Tutte storie vere, parola der Poeta Metropolitano

In un’intervista al nostro giornale, Giuseppe Mincuzzi racconta le sue poesie di borgata

Ogni forma d’arte che descrive il nostro vissuto ci colpisce maggiormente. Anche la poesia non sfugge a questa regola. E proprio per questo le prose di Giuseppe Mincuzzi, in arte Er Poeta Metropolitano, lasciano un segno nel cuore e nella mente di chi ascolta o legge le sue composizioni. 

Giuseppe, sono veramente tutte storie vere?

«Tutto ciò che io riporto in musica o in prosa – risponde Er Poeta Metropolitano – rappresenta fatti accaduti a me personalmente o a chi sta intorno. E anche quando parlo di tematiche internazionali prendo spunto da avvenimenti reali che mi hanno colpito. Non c’è niente di costruito. Qualche poeta compone su commissione; io scrivo solo quando è l’anima che me lo detta. E le mie poesie sono di tutti, perché ognuno ha sempre qualcosa da dire. Ricevo molte e-mail di persone che si riconoscono nei miei componimenti. Come, per esempio, con Cecilia, una poesia che narra la storia di una mia amica la quale, picchiata dal marito che aveva il vizio del gioco e del vino, ha avuto il coraggio di non aprirgli più la porta di casa, nonostante l’amasse molto». 

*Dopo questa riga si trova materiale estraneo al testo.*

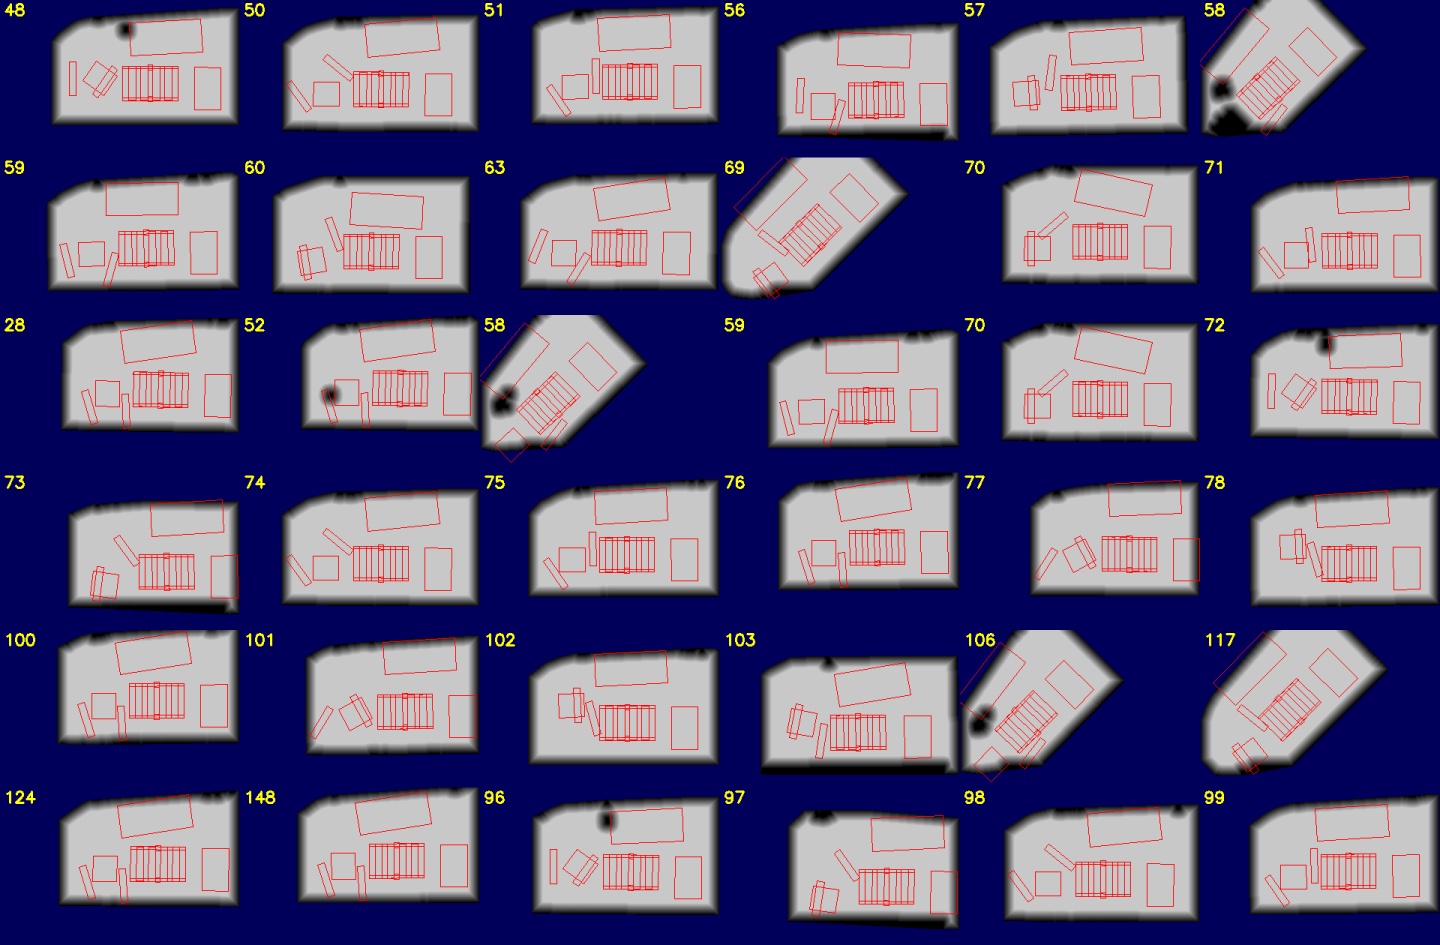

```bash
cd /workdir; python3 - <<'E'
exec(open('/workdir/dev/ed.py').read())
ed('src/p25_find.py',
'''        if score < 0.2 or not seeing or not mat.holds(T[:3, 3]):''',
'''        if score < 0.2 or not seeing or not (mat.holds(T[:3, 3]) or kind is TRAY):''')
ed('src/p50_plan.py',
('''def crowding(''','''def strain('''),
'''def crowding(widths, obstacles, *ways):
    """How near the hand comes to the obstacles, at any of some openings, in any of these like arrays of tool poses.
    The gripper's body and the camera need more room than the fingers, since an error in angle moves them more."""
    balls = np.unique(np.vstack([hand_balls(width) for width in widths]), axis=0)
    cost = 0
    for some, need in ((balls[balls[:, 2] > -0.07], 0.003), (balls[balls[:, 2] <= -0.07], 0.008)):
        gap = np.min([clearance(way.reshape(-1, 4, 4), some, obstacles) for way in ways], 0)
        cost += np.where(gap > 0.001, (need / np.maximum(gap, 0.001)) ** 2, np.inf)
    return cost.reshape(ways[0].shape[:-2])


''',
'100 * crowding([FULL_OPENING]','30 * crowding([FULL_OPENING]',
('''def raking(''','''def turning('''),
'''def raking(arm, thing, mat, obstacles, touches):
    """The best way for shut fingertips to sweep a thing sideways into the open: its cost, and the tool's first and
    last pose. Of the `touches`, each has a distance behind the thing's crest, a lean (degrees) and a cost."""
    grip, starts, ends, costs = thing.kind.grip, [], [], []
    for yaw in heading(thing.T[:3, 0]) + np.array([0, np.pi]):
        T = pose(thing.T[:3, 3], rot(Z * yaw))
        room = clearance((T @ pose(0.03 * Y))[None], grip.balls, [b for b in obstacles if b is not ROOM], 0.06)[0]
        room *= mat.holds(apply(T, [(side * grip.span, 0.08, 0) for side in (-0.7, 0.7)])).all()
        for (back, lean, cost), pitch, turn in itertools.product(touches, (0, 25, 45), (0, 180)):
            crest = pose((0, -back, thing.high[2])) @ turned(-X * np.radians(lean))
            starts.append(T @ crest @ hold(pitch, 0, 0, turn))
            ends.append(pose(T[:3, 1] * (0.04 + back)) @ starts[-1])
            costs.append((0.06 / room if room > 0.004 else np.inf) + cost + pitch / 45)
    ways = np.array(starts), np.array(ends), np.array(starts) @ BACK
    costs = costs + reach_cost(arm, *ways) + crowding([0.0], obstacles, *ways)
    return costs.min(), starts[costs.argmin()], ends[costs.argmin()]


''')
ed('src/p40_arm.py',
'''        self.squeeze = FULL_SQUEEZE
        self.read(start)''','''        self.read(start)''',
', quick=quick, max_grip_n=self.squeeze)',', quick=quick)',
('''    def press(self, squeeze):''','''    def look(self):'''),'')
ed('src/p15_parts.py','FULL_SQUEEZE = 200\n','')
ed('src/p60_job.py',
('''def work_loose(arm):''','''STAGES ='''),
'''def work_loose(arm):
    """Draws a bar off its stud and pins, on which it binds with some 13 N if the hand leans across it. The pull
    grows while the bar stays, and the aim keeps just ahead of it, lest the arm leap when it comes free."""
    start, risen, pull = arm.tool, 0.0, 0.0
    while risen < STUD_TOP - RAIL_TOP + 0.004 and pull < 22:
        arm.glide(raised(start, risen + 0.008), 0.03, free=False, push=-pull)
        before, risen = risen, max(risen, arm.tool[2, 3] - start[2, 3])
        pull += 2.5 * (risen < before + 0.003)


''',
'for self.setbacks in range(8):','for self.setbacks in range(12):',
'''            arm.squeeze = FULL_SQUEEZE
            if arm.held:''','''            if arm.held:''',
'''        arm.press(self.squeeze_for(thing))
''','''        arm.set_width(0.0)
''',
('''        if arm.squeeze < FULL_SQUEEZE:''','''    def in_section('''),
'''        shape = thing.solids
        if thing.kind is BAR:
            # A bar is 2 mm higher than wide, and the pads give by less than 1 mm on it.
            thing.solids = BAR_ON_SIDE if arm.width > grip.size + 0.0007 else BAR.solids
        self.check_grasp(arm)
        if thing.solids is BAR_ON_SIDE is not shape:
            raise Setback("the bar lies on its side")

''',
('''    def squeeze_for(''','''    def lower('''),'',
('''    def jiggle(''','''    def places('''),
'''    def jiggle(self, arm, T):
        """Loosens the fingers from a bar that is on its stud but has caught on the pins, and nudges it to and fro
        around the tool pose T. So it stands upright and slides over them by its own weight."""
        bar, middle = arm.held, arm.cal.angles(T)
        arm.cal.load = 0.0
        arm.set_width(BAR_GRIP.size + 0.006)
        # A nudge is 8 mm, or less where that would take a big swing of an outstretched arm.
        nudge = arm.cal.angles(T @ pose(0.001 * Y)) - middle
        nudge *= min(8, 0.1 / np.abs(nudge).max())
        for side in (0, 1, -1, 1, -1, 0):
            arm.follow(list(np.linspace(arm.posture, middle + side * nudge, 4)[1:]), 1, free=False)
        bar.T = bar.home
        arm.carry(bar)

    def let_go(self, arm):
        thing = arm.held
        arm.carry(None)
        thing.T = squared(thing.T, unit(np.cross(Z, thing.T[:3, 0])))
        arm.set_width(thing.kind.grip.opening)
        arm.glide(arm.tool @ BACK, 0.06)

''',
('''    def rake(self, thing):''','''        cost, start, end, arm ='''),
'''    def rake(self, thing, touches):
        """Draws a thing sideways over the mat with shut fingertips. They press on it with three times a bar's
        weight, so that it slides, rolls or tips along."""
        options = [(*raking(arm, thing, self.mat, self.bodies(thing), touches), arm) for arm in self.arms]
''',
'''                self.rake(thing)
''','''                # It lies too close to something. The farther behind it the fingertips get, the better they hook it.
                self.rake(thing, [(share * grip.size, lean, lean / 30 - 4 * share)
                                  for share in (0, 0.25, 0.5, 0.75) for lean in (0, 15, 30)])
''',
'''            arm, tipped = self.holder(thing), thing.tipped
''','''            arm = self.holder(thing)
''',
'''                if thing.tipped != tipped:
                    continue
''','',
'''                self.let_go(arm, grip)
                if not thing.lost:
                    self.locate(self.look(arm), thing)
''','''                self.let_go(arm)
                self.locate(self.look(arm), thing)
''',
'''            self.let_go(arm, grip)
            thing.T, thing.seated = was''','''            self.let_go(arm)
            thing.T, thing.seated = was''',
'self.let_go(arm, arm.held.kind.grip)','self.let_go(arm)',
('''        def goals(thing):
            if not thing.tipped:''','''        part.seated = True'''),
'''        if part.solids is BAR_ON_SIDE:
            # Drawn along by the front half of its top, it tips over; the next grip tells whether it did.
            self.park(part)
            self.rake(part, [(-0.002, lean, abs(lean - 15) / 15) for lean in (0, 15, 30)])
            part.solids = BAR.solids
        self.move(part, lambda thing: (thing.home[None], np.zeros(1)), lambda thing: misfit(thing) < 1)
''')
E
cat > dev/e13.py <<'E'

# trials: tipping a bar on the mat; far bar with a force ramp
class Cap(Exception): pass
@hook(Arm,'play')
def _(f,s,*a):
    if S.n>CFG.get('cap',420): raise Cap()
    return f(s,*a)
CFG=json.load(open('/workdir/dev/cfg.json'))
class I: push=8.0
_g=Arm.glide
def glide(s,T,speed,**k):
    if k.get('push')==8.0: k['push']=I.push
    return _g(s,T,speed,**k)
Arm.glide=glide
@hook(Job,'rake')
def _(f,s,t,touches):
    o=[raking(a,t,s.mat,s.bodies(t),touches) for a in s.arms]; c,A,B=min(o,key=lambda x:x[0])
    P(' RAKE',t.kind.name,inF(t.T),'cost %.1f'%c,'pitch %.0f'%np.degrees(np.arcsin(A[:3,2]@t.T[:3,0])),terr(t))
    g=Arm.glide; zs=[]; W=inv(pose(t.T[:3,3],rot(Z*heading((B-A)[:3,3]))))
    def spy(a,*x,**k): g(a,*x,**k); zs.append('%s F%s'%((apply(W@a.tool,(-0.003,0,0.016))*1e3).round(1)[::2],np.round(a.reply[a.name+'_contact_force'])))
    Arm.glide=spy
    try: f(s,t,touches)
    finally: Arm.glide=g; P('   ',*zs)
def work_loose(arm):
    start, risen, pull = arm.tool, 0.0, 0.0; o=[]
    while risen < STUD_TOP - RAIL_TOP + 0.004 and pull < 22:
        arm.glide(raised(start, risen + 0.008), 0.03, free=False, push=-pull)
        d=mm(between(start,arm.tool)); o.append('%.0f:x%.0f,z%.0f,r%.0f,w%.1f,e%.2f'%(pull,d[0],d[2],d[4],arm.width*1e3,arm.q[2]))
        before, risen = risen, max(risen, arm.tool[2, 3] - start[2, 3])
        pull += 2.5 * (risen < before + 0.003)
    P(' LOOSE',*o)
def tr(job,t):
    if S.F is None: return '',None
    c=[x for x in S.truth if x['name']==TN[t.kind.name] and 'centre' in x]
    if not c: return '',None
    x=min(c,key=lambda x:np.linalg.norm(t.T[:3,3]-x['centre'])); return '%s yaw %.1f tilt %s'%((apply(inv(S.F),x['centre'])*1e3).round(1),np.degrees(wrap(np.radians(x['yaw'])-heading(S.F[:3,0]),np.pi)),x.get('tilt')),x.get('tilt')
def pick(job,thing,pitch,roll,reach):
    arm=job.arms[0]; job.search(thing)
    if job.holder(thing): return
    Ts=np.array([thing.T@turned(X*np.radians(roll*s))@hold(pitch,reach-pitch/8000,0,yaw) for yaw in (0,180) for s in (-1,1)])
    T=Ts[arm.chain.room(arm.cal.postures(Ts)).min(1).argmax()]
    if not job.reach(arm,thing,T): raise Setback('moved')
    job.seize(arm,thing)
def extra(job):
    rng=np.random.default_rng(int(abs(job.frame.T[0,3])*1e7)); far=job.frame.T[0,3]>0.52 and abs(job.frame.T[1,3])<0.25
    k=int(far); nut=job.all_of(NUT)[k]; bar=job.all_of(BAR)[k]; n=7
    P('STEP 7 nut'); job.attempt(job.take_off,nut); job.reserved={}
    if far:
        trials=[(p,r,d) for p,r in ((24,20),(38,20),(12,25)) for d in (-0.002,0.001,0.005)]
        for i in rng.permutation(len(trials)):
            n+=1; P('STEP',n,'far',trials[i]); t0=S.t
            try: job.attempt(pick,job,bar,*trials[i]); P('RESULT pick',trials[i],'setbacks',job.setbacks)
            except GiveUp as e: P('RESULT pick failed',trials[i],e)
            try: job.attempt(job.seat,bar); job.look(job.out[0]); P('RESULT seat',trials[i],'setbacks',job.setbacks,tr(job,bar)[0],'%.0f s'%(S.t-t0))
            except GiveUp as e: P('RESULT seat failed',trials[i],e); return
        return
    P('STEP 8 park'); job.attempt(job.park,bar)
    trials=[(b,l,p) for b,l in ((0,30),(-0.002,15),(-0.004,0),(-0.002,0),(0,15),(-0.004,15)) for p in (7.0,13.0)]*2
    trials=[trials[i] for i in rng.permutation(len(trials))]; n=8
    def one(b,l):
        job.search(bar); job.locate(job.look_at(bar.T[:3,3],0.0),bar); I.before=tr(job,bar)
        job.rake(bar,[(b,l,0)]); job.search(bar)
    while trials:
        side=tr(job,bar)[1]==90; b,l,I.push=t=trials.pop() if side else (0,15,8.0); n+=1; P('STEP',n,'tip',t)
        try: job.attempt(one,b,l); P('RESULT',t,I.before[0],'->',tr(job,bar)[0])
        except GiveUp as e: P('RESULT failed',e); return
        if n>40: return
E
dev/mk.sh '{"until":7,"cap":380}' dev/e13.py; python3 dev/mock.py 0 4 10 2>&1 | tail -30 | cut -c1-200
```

Allora Famme sogna’ di chi parla?

«Famme sogna’ – rivela Mincuzzi – è la storia di mio cognato. Lui ha trascorso tutta la sua adolescenza in collegio e all’età di sedici anni, tornato a casa, il compagno di sua madre non lo volle tra i piedi. Fu costretto, così, a vivere per strada. E per strada dopo un giorno, due giorni puzzi, sei sporco. Se vai a chiede de lavora’, nun te lo dà nessuno. Quando comincia a fa’ freddo vai a dormì dentro le macchine. Poi c’hai fame. Al quinto-sesto giorno se nun trovi niente e non c’hai er coraggio de chiede l’elemosina, perché ce vo’ coraggio, cominci a ruba’. Per cui s’è incattivito molto, anche perché il rifiuto della madre è stato bruttissimo: trovarsi per strada quando sai di avere una casa, è una cosa allucinante. Crescendo, dai piccoli furti è arrivato a grosse cose. È stato arrestato più volte finché, te la faccio breve perché con la storia de mi’ cognato se potrebbe fa’ un romanzo, prese quattro anni da scontare in un carcere punitivo in Sicilia, in mezzo a ergastolani mafiosi. In questi quattro anni, dato che fondamentalmente è un buono, ha deciso di tornare alla normalità; diceva: “Ma che stamo a scherzà!? Io me trovo così pe’ colpa dell’altri: pe’ la società, pe’ mi’ madre, eccetera”.
Quindi, uscito dal carcere ha cercato subito lavoro. Fece prima il buttafuori per Renato Zero, quando si esibiva al Tenda a Strisce e tu potevi anda’ dieci minuti prima dello spettacolo e trovavi posto. Fu lì che mia sorella, amante di Renato Zero, ha conosciuto lui. Si innamorarono e lei lo portò a casa. Mio padre all’inizio non l’accettò, perché mio cognato gli raccontò tutta la sua vita senza nascondere nulla. Successivamente trovò posto come manovale in una ditta che lavorava per un ospedale. Il proprietario della ditta ha trovato in lui una persona incredibile, tanto che fece in modo di farlo entrare fisso a lavorare in ospedale.
Mio padre alla fine lo ha accettato e oggi mio cognato è una persona onesta, gran lavoratore, ha tre figli. Ce l’ha fatta, perché qualcuno l’ha aiutato. E Famme sogna’ è il grido suo dal carcere, la speranza di una mano tesa, che poi lui ha trovato. La poesia finisce con una frase che io ho censurato, perché troppo forte, ma si capisce cosa volevo dire: “li sapienti e li saccenti diceveno ch’era ‘n pazzo, invece ce l’ha fatta, ‘ttaccateve…”.
Io spero che de queste storie ce ne siano tantissime altre. L’importante è trovare qualcuno che ti tenda una mano. E le persone brave ci sono. Io, per esempio, dopo tre anni di disoccupazione adesso lavoro all’ospedale San Pietro, sulla Cassia. E lì ho trovato delle persone fantastiche, come il mio collega Michele e gli angeli del reparto oncologico: Wilma, Manuela, il Professor Di Palma, la dottoressa Pavese, Michela e Antonietta. Sono persone eccezionali, hanno sempre il sorriso sulla bocca. Loro non hanno bisogno delle mie poesie». 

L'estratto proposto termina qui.